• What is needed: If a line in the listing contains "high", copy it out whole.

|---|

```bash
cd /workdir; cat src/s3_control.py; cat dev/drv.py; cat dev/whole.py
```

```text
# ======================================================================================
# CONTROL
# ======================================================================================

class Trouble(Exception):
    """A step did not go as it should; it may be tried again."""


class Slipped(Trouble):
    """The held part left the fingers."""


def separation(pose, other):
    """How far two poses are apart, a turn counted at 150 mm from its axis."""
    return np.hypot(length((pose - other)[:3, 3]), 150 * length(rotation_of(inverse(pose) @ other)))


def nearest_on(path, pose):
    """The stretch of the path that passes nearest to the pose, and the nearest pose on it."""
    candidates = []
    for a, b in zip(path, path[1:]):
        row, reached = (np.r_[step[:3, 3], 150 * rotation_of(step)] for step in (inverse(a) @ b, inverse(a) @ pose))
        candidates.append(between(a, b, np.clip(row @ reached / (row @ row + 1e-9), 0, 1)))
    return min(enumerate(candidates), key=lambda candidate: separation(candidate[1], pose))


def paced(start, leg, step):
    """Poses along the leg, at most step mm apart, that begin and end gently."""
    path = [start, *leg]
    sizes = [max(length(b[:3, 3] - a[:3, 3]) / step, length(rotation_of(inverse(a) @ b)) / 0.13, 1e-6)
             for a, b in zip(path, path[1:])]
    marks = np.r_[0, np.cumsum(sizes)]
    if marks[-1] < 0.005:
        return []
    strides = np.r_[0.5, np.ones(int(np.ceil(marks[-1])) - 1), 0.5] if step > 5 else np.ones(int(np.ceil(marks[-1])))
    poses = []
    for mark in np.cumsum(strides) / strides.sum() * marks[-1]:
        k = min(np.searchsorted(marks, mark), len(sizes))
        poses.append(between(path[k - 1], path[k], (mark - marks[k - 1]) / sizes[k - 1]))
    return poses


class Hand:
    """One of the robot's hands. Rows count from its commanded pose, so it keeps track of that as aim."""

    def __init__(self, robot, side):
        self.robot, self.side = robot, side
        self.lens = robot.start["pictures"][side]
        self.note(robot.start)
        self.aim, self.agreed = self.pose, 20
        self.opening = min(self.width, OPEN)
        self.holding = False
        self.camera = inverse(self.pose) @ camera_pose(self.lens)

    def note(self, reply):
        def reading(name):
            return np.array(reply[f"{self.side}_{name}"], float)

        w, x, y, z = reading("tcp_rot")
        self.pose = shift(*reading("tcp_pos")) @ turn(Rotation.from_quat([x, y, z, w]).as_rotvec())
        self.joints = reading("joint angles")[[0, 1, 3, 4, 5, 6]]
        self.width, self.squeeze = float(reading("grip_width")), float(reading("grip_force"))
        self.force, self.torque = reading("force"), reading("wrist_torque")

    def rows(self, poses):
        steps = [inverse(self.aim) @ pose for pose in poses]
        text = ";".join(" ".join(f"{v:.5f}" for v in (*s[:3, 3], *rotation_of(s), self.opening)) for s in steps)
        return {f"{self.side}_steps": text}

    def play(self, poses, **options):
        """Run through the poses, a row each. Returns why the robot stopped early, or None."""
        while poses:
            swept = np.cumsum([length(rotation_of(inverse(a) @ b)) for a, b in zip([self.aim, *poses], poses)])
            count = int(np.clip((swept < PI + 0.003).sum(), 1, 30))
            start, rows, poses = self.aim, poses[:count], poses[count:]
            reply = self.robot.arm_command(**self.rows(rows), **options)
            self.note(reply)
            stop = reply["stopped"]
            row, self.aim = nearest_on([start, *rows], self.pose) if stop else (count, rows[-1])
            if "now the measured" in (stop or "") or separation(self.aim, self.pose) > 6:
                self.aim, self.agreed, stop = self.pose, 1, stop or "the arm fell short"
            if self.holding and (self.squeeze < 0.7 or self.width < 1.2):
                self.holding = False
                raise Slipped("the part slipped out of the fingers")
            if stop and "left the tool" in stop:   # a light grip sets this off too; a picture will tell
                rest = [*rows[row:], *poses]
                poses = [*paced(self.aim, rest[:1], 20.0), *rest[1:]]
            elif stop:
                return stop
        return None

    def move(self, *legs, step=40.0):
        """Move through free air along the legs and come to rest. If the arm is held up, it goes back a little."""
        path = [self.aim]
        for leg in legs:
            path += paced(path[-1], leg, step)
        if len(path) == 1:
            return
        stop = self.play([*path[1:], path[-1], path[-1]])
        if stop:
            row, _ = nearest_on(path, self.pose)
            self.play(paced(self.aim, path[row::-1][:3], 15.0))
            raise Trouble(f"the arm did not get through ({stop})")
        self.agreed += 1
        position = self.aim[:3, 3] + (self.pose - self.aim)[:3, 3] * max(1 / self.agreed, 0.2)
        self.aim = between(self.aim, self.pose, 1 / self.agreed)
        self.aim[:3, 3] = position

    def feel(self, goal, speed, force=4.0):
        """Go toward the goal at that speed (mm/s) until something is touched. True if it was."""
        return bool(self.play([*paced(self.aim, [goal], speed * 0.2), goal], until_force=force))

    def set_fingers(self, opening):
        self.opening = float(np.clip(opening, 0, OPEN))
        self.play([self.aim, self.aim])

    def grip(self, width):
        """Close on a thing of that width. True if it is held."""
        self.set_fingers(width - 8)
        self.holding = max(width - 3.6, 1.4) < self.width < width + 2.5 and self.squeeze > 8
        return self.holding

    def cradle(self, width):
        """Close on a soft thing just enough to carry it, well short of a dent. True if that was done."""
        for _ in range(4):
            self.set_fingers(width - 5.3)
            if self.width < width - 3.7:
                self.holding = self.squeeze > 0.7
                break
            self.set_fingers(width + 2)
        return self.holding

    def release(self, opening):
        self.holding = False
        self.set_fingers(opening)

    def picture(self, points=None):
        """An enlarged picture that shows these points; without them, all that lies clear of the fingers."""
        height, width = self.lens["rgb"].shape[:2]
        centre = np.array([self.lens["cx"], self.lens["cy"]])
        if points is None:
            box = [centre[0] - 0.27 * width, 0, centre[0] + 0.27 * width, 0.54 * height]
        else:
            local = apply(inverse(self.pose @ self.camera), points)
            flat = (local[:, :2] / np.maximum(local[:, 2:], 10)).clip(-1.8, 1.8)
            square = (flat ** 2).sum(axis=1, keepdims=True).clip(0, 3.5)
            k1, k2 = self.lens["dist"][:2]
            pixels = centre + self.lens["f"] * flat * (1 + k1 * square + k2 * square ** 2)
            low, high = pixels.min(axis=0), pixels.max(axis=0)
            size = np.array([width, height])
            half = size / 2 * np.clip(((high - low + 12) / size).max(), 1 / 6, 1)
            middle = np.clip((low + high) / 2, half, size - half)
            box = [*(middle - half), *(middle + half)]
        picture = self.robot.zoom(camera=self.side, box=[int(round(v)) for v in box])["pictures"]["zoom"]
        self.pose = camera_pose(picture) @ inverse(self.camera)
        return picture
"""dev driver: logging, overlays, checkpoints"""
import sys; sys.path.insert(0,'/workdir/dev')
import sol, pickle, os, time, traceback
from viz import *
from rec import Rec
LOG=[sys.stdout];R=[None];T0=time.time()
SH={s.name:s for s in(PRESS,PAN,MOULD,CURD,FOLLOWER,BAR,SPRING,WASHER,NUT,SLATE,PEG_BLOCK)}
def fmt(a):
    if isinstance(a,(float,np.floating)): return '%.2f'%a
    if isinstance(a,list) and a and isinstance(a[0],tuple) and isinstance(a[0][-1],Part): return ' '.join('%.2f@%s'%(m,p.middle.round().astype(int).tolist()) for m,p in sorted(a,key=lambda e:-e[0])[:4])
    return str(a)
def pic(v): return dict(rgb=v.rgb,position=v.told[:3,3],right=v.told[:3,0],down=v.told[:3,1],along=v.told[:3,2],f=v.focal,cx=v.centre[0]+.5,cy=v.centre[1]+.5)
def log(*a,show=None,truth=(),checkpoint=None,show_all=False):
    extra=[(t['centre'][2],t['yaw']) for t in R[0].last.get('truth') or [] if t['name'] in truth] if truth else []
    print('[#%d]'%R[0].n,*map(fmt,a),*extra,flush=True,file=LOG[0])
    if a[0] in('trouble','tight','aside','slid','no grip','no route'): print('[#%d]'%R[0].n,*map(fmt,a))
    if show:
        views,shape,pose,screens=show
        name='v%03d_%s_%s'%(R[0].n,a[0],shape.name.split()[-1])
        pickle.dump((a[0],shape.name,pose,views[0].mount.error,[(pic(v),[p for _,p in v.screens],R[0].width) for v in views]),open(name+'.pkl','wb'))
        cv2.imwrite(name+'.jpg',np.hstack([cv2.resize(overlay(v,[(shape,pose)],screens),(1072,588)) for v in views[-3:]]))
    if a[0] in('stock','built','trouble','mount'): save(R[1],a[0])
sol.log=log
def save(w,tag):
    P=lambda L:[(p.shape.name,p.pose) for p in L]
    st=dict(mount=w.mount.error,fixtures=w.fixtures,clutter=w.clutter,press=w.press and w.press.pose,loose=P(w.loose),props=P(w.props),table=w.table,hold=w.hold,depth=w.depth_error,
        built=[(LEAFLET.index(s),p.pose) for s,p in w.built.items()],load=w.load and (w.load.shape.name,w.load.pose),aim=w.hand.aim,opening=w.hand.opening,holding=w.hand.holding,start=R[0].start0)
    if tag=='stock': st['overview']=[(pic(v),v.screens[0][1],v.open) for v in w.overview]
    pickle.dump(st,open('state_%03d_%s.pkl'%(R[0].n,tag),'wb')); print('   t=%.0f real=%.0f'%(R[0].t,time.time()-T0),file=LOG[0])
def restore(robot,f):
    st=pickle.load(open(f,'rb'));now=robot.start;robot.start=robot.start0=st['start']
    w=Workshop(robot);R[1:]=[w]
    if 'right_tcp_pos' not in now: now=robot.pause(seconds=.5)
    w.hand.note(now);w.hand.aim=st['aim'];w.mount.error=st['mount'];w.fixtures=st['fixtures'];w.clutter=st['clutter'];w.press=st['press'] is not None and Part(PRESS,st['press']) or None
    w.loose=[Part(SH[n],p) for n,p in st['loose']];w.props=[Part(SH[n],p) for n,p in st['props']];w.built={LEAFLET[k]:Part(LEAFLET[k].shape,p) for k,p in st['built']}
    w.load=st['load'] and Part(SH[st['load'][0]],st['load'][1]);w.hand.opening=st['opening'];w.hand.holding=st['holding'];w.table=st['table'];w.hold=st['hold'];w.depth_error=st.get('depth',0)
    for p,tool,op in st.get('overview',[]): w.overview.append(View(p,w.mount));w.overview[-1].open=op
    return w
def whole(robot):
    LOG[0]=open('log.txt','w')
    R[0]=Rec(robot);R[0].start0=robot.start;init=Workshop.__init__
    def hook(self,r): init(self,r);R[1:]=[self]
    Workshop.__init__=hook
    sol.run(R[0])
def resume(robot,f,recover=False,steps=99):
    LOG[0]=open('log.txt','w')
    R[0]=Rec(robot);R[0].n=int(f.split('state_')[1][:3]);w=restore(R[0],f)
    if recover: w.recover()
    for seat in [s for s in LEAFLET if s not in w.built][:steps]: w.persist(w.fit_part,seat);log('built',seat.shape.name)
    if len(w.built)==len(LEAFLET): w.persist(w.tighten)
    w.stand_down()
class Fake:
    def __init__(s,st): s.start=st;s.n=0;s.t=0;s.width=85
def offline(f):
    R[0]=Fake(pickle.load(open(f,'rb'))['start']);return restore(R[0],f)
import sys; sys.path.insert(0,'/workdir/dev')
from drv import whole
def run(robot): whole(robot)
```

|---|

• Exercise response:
            low, high = pixels.min(axis=0), pixels.max(axis=0)
            half = size / 2 * np.clip(((high - low + 12) / size).max(), 1 / 6, 1)
            middle = np.clip((low + high) / 2, half, size - half)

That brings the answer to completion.